Abstrakcyjne wizje Buczkowskiego są nasycone życiem. Intensywność barw – a wręcz pewnego rodzaju fizyczność, jeśli przyjrzeć się bliżej, jak grubo została w niektórych miejscach nałożona farba – robi wielkie wrażenie. Światło ma tutaj tak wielką siłę, że nawet, gdy większość obrazu pokrywa smolista czerń, to niewielki obszar bieli nałożony na jej końcach, zdaje się przedzierać w głąb płaszczyzny. Jeszcze większe wrażenie robi przedstawienie czarnej powierzchni, rozrywanej od środka przed blask.
Tytuł wystawi brzmi „Widok z Okna” i jest mocno enigmatyczny. Prace są pozbawione tytułów; widnieją na nich jedynie lata, w których powstawały. Buczkowski wydaje się nie narzucać nam żadnych interpretacji, zdając się całkowicie na nasz subiektywizm – czy więc owe „okno” jest po prostu czymś, co pozwala nam szerzej spojrzeć na otaczającą rzeczywistość? Czy obrazy malarza pokazują pewien „widok”, czyli znacznie więcej niż to, co widzimy pierwszy rzut oka? Każdy musi odpowiedzieć sobie sam.
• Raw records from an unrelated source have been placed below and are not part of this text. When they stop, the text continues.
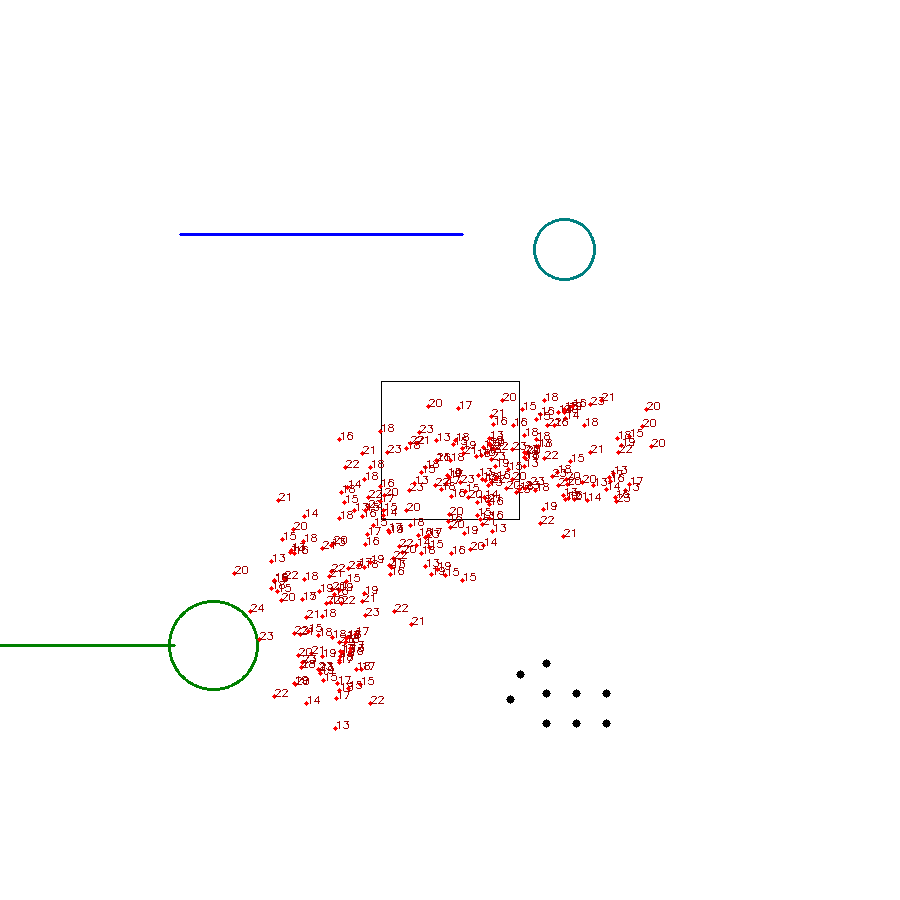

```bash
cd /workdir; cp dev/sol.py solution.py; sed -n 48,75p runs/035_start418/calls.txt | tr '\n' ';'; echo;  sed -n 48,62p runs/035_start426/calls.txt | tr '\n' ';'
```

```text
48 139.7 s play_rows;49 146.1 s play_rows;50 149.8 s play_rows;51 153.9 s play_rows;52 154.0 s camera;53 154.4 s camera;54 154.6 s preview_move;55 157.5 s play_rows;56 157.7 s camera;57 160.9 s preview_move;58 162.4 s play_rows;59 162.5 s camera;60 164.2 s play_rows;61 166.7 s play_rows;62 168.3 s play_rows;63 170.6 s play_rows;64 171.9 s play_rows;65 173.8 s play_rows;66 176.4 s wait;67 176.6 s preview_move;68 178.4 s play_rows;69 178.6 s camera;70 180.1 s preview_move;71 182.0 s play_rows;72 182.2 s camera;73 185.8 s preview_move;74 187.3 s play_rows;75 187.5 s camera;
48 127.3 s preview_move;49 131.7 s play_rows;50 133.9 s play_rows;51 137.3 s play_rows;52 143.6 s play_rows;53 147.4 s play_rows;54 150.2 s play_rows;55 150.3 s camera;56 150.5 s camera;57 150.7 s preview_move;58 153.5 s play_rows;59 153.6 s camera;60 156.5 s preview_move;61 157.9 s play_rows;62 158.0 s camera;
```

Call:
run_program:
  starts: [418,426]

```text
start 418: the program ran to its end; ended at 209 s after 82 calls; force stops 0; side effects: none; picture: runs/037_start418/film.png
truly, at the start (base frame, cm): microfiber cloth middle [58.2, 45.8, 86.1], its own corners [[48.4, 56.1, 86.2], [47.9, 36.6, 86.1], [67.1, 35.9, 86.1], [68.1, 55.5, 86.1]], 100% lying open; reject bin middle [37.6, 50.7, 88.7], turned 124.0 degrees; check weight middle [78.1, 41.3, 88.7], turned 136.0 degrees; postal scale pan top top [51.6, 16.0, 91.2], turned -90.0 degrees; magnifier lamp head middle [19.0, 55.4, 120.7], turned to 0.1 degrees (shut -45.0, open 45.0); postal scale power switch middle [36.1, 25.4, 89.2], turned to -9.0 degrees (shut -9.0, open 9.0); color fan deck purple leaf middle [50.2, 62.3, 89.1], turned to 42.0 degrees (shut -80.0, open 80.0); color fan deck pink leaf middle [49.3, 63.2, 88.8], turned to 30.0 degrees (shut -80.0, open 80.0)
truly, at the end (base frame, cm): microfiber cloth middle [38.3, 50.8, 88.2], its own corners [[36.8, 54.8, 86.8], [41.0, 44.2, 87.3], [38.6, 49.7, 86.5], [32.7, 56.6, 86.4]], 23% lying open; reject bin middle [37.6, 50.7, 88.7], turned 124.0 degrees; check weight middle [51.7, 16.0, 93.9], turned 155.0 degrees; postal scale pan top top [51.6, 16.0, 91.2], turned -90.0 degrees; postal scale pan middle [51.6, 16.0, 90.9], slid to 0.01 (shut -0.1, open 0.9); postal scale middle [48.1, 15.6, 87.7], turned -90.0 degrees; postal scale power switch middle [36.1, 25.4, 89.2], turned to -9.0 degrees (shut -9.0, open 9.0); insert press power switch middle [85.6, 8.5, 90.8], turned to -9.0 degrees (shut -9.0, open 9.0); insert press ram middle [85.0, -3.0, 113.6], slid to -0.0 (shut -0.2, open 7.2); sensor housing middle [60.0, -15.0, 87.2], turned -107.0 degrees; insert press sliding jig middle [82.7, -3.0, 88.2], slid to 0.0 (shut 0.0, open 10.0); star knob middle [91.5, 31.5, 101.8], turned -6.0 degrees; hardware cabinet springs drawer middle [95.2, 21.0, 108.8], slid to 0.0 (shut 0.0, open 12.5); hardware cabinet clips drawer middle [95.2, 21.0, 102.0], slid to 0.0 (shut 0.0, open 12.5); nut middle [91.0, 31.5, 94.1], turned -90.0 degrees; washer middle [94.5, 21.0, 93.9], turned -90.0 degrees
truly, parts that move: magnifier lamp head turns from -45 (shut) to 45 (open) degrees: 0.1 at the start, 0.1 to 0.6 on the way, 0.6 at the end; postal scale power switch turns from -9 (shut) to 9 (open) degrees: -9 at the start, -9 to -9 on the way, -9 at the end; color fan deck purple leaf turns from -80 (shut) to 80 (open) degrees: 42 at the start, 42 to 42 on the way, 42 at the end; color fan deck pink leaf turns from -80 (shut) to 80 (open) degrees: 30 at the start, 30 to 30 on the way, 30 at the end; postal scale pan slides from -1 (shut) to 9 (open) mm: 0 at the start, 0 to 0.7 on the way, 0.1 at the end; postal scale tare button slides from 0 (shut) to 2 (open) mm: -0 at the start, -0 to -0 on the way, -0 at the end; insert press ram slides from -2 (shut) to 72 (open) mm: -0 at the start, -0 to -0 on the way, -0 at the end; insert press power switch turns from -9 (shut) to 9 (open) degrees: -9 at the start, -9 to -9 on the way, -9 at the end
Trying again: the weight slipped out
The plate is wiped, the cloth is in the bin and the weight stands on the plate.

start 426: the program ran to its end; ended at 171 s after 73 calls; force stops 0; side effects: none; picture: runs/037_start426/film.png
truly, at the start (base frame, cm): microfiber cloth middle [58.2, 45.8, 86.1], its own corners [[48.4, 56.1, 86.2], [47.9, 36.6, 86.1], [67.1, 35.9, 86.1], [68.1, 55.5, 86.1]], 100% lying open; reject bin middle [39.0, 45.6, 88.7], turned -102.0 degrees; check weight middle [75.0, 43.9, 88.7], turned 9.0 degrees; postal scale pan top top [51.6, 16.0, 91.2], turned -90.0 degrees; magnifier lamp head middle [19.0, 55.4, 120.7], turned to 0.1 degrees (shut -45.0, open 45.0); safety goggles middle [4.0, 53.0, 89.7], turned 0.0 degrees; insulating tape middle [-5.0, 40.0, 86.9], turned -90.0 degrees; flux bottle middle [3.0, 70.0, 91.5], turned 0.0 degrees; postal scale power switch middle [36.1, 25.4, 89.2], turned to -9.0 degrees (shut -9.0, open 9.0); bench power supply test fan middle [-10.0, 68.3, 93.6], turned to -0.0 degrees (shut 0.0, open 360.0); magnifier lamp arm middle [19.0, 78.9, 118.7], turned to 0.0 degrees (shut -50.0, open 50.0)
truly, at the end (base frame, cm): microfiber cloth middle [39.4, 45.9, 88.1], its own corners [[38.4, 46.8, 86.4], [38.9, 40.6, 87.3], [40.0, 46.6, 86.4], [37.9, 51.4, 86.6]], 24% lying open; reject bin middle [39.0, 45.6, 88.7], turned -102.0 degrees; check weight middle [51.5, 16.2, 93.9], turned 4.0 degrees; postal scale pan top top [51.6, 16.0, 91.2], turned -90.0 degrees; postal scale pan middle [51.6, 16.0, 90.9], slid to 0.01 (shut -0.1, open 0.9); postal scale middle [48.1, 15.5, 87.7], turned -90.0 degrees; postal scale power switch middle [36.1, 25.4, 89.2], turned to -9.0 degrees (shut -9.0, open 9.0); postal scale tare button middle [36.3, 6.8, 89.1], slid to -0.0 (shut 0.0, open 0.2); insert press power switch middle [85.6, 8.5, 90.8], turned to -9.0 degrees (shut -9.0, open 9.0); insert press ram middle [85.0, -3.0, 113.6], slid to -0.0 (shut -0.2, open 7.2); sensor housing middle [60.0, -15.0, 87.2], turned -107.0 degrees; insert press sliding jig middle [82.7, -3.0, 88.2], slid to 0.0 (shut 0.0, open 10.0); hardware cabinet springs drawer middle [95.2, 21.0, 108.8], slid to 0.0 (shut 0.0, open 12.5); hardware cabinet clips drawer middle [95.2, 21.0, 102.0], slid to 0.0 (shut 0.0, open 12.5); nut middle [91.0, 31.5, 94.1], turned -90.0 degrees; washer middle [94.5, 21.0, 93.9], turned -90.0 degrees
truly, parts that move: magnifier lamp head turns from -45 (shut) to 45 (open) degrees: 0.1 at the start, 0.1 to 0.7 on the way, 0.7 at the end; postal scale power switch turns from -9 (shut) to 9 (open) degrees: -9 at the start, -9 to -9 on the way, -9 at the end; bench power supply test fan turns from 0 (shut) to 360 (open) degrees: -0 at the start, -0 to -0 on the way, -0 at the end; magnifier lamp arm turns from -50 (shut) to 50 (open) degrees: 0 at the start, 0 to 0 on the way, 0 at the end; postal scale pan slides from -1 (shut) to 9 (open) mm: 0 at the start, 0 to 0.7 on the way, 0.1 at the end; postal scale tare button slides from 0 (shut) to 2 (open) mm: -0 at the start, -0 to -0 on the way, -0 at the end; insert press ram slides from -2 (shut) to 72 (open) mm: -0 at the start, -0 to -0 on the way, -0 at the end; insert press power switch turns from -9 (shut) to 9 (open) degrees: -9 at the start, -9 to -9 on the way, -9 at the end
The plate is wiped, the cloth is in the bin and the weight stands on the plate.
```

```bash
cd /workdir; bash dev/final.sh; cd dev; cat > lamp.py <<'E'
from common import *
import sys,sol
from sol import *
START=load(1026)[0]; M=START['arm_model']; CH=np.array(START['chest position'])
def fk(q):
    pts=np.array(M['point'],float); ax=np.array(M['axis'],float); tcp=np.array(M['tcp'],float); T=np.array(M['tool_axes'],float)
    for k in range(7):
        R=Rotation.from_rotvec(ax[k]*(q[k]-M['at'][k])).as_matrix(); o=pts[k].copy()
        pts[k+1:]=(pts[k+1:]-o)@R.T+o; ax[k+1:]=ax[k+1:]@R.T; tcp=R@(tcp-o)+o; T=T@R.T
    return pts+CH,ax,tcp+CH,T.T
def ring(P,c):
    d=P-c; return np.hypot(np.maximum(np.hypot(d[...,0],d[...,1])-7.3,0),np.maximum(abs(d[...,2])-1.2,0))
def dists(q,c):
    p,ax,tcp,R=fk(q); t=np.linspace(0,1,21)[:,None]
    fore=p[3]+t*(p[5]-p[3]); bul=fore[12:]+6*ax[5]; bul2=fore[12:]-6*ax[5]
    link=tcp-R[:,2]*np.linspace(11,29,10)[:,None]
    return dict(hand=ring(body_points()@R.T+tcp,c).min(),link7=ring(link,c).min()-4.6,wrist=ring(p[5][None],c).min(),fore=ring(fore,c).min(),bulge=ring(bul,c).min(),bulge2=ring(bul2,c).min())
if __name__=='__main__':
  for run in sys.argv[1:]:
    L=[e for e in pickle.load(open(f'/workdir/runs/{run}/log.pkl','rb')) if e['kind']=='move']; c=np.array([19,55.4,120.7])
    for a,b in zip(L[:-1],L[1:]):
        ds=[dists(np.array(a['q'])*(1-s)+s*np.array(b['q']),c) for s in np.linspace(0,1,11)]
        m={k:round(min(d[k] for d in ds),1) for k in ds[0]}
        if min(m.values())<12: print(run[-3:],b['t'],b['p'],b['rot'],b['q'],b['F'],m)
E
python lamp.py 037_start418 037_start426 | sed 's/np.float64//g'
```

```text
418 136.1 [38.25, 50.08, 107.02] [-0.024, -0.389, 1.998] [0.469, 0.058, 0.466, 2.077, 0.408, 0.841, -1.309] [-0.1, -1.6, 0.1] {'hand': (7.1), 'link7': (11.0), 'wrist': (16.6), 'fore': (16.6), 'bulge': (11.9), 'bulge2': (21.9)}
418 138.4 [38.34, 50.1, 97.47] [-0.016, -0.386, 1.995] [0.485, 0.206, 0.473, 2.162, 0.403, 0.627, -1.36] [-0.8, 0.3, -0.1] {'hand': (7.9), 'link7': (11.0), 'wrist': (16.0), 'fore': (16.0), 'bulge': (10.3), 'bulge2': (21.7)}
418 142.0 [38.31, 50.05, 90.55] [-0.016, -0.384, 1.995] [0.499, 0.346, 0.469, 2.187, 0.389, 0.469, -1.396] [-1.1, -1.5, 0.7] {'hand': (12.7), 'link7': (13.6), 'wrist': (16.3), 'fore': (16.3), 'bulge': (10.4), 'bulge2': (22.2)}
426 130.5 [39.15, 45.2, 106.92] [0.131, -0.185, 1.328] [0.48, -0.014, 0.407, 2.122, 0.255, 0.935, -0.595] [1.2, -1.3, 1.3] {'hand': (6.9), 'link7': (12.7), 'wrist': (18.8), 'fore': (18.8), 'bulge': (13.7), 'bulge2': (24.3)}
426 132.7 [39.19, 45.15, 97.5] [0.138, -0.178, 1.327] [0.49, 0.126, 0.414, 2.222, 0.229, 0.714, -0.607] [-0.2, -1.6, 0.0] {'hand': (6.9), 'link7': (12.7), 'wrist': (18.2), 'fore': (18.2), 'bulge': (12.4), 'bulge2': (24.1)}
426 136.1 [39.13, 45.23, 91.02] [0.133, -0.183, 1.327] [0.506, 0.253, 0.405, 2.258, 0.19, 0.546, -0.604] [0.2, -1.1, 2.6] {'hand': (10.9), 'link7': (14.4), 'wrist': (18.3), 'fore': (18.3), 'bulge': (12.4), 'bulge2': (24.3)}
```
Jeśli przyjrzeć się blaskowi emanującemu z prac Buczkowskiego, można dostrzec w nich światło miasta, ludzki tłum albo promienie słońca. Ale takie spojrzenie na jego dorobek byłoby zbyt dosłowne. Równie ważne jest to, czego nie widać. To właśnie owa nieuchwytna energia powoduje, że to tak interesująca wystawa.
Wystawę można oglądać w Gdańskiej Galerii Miejskiej do 14 kwietnia 2013 r.